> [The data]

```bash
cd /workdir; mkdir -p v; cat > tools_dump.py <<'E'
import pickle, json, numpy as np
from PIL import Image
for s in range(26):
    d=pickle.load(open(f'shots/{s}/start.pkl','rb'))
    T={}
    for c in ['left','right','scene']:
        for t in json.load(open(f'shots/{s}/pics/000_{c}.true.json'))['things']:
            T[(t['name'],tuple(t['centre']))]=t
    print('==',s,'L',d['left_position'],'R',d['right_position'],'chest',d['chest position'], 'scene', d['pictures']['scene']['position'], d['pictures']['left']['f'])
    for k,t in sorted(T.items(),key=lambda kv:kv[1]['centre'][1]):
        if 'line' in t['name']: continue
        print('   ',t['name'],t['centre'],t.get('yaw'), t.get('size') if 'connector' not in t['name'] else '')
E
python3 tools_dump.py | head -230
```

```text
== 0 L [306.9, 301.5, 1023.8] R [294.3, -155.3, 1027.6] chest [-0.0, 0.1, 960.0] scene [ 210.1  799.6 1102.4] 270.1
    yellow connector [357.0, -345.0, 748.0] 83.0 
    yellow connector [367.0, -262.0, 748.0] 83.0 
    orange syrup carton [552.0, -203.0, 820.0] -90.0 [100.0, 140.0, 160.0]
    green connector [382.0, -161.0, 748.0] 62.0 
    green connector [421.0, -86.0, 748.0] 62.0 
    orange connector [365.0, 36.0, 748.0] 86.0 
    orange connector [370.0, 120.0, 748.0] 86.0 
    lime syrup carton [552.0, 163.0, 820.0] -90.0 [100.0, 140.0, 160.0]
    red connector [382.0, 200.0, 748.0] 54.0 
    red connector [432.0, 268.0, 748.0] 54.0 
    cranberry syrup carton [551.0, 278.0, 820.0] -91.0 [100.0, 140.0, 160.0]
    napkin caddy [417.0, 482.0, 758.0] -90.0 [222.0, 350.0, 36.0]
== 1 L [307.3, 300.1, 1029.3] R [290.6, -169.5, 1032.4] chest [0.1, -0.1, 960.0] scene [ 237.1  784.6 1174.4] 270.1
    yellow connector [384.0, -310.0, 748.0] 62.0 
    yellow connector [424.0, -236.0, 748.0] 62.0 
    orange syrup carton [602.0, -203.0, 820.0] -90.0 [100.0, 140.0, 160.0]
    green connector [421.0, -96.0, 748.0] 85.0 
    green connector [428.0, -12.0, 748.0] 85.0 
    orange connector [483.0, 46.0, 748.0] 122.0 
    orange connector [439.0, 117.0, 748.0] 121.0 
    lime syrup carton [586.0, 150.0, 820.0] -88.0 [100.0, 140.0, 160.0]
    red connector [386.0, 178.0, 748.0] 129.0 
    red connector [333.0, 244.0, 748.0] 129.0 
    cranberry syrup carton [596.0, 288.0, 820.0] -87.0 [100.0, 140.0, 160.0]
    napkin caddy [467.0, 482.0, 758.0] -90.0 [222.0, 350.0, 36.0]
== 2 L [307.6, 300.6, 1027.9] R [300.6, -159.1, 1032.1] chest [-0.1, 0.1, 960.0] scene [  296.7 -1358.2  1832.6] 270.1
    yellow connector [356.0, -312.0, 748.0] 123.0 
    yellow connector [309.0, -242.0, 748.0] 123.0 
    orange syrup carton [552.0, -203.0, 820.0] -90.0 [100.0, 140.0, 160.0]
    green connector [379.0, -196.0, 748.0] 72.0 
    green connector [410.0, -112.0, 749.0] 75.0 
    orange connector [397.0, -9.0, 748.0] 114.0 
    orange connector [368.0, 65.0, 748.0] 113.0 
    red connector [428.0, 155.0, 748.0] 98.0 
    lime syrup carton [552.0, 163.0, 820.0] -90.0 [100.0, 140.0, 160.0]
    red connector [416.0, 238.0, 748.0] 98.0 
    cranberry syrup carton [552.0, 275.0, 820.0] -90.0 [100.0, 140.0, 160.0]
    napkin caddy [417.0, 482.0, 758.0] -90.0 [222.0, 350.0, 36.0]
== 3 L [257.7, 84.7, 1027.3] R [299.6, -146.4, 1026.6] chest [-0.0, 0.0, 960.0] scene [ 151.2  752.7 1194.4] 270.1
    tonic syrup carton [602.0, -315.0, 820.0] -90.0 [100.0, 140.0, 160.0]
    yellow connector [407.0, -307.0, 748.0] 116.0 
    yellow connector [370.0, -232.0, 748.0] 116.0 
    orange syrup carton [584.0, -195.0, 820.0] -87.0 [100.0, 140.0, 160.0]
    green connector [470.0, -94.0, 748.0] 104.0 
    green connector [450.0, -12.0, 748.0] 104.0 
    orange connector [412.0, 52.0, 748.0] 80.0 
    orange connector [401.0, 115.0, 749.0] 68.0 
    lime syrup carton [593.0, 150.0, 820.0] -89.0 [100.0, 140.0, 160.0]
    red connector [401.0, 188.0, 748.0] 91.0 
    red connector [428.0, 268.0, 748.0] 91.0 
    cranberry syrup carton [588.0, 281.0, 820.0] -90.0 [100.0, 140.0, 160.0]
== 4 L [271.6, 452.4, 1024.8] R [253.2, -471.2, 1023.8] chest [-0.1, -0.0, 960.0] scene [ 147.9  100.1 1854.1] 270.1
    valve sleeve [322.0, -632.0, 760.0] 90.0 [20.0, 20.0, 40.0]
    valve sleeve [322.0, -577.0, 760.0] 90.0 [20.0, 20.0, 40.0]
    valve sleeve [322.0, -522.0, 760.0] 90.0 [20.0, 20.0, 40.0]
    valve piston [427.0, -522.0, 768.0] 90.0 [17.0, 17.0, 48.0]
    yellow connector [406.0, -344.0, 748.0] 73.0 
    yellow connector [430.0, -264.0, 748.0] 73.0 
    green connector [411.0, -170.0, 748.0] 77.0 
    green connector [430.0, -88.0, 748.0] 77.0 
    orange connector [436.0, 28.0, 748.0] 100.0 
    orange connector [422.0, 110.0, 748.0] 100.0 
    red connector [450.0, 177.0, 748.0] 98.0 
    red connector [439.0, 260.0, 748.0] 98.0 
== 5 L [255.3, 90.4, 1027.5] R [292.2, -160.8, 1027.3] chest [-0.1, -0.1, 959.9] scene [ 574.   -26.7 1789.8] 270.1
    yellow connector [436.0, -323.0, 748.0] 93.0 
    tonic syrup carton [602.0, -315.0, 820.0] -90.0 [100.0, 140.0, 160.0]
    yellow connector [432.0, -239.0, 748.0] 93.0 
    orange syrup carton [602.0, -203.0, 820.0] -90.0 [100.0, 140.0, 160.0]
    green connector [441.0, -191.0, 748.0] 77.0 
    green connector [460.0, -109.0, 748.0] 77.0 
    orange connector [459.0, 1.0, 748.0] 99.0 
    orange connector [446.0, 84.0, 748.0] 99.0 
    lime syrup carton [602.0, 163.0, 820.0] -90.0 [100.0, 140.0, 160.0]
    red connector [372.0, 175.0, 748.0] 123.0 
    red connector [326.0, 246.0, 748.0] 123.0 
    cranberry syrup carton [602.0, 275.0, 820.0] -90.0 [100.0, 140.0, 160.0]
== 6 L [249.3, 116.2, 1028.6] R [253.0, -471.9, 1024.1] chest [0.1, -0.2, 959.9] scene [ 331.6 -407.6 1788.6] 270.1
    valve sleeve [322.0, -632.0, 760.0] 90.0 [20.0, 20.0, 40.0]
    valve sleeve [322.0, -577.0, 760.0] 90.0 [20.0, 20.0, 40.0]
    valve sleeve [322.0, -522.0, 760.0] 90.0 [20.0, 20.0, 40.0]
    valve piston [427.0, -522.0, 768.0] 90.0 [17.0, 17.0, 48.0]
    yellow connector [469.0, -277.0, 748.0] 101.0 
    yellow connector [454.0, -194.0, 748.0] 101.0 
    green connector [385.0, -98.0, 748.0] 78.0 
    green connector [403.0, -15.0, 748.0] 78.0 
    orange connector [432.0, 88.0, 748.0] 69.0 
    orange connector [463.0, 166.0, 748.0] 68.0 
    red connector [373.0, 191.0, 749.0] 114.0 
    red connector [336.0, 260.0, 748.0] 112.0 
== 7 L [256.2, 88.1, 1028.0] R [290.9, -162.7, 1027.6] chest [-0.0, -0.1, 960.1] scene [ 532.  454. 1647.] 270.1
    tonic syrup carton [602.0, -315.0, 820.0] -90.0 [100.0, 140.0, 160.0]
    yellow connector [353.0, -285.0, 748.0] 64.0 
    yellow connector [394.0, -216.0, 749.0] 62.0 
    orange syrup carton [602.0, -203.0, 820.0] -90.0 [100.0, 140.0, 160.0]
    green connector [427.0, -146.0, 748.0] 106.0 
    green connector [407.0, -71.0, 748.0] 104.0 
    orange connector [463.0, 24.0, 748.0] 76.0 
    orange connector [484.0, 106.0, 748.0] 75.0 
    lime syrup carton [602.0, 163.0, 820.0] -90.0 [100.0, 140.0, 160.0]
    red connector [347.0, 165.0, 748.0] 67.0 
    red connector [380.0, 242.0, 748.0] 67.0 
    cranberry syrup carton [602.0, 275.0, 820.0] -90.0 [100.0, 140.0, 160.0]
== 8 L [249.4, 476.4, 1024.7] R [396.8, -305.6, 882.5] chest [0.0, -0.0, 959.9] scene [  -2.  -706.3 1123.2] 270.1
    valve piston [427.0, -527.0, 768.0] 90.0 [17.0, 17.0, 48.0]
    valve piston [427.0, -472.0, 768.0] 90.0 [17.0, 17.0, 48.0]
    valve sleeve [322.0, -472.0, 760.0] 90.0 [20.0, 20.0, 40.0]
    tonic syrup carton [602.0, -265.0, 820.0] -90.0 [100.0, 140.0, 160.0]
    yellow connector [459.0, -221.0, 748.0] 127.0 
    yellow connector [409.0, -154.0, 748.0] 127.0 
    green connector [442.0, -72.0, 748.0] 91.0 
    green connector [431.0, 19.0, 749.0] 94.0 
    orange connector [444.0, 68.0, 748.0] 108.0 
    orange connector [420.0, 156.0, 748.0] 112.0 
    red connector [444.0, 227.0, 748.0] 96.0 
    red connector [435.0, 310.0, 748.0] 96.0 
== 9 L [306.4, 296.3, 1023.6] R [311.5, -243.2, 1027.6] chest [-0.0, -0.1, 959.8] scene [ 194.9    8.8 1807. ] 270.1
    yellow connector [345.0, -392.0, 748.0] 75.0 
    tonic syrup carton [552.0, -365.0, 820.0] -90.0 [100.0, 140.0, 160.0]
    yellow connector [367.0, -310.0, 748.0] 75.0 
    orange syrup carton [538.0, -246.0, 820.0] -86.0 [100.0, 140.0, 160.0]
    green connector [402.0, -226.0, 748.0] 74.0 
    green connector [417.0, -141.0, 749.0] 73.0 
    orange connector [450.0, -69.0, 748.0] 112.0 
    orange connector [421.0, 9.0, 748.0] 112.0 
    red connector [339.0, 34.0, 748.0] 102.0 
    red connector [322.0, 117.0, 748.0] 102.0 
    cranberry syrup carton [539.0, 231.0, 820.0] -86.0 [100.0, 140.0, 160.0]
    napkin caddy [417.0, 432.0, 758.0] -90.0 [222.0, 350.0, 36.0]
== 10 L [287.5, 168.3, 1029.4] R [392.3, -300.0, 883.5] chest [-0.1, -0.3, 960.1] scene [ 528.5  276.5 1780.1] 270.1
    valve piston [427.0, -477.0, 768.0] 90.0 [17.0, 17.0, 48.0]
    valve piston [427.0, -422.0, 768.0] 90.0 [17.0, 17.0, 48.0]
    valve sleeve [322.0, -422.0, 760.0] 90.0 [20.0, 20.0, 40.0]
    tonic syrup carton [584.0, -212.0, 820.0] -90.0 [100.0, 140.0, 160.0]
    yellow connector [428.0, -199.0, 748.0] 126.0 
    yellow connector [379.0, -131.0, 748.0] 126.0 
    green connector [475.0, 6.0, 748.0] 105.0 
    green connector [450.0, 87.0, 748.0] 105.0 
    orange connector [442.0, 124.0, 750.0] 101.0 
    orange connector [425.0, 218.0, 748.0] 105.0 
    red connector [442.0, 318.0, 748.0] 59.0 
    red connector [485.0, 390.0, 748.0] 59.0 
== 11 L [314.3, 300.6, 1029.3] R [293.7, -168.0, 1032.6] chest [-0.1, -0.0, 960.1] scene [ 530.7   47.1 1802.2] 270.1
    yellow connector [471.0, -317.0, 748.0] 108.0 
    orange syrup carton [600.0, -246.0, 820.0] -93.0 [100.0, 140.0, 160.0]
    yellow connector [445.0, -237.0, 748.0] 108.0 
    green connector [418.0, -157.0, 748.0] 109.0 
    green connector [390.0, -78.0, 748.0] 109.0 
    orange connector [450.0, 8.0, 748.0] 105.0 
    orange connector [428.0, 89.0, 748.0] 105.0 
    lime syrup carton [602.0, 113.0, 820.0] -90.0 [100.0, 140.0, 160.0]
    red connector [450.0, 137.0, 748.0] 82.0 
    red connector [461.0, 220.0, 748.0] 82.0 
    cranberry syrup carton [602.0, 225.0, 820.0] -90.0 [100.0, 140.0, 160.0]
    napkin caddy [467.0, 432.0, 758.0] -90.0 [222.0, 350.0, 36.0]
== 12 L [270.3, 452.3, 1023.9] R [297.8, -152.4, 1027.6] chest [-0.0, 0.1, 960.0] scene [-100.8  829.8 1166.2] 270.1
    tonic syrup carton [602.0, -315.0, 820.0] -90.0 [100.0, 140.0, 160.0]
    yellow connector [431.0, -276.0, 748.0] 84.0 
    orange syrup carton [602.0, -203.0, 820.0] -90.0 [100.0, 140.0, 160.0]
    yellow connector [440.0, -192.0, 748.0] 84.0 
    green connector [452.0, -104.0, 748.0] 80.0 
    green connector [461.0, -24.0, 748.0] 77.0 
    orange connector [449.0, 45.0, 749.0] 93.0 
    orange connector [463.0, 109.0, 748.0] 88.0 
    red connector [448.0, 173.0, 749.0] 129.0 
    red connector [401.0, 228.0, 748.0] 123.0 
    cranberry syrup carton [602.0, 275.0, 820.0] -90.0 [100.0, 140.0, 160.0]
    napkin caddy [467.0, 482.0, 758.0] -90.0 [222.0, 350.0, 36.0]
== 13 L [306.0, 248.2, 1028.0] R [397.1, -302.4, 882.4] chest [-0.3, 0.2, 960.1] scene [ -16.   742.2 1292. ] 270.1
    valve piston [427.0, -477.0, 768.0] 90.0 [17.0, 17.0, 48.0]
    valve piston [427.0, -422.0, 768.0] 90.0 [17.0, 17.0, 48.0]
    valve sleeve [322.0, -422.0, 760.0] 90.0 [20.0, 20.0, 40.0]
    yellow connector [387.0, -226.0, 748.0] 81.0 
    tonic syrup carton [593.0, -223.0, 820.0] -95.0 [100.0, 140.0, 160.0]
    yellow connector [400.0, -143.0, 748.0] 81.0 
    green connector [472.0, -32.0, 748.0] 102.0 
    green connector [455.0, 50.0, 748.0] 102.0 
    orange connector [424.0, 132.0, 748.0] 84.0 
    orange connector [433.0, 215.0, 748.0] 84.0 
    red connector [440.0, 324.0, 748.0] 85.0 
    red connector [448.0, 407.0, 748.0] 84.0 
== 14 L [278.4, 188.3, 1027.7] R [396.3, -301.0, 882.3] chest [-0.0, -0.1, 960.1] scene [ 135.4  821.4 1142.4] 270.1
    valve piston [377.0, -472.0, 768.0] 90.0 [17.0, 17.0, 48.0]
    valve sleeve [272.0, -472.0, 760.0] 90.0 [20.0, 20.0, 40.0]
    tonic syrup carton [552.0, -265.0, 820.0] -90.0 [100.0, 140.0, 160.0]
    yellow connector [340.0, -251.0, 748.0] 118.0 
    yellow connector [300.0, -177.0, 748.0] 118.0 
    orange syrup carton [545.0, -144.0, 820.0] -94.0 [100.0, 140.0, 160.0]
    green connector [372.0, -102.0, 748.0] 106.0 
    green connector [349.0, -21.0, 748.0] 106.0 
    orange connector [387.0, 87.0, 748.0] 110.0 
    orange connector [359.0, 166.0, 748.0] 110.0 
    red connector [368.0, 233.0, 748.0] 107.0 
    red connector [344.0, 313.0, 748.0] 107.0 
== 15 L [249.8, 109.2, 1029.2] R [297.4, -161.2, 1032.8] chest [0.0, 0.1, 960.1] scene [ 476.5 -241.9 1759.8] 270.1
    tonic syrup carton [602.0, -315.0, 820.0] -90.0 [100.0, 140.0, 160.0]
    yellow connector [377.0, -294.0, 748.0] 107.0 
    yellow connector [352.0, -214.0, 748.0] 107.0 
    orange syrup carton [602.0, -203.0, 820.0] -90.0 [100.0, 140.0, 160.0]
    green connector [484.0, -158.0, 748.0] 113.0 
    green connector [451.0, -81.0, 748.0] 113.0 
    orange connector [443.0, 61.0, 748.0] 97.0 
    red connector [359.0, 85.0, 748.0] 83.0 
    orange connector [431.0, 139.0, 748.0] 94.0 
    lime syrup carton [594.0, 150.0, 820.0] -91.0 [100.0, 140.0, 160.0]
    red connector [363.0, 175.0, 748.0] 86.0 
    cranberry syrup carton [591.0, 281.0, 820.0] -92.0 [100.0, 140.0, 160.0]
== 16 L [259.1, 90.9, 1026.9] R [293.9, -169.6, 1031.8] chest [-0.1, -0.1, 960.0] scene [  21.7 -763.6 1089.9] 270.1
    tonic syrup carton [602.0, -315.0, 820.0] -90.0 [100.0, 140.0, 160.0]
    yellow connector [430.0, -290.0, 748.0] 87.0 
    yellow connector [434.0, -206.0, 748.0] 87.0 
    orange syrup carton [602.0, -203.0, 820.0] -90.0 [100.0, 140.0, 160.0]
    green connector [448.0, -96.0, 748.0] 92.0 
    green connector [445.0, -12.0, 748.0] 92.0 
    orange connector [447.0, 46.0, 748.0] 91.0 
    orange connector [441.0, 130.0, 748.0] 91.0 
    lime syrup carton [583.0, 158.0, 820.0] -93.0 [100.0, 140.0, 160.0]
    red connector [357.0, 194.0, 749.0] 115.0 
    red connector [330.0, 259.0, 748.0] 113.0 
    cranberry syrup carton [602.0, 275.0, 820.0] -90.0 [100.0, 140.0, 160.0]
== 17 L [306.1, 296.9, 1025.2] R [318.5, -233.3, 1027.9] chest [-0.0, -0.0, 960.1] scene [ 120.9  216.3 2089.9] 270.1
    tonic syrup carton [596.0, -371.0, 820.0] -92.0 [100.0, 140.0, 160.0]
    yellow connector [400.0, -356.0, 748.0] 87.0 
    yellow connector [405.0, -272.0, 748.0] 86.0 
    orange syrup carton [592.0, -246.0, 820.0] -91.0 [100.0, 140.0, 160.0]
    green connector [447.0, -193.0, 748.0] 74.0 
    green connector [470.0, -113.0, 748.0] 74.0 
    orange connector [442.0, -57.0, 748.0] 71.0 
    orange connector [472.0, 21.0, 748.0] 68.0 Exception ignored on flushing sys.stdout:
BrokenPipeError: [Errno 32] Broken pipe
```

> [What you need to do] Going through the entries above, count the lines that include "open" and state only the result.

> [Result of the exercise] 2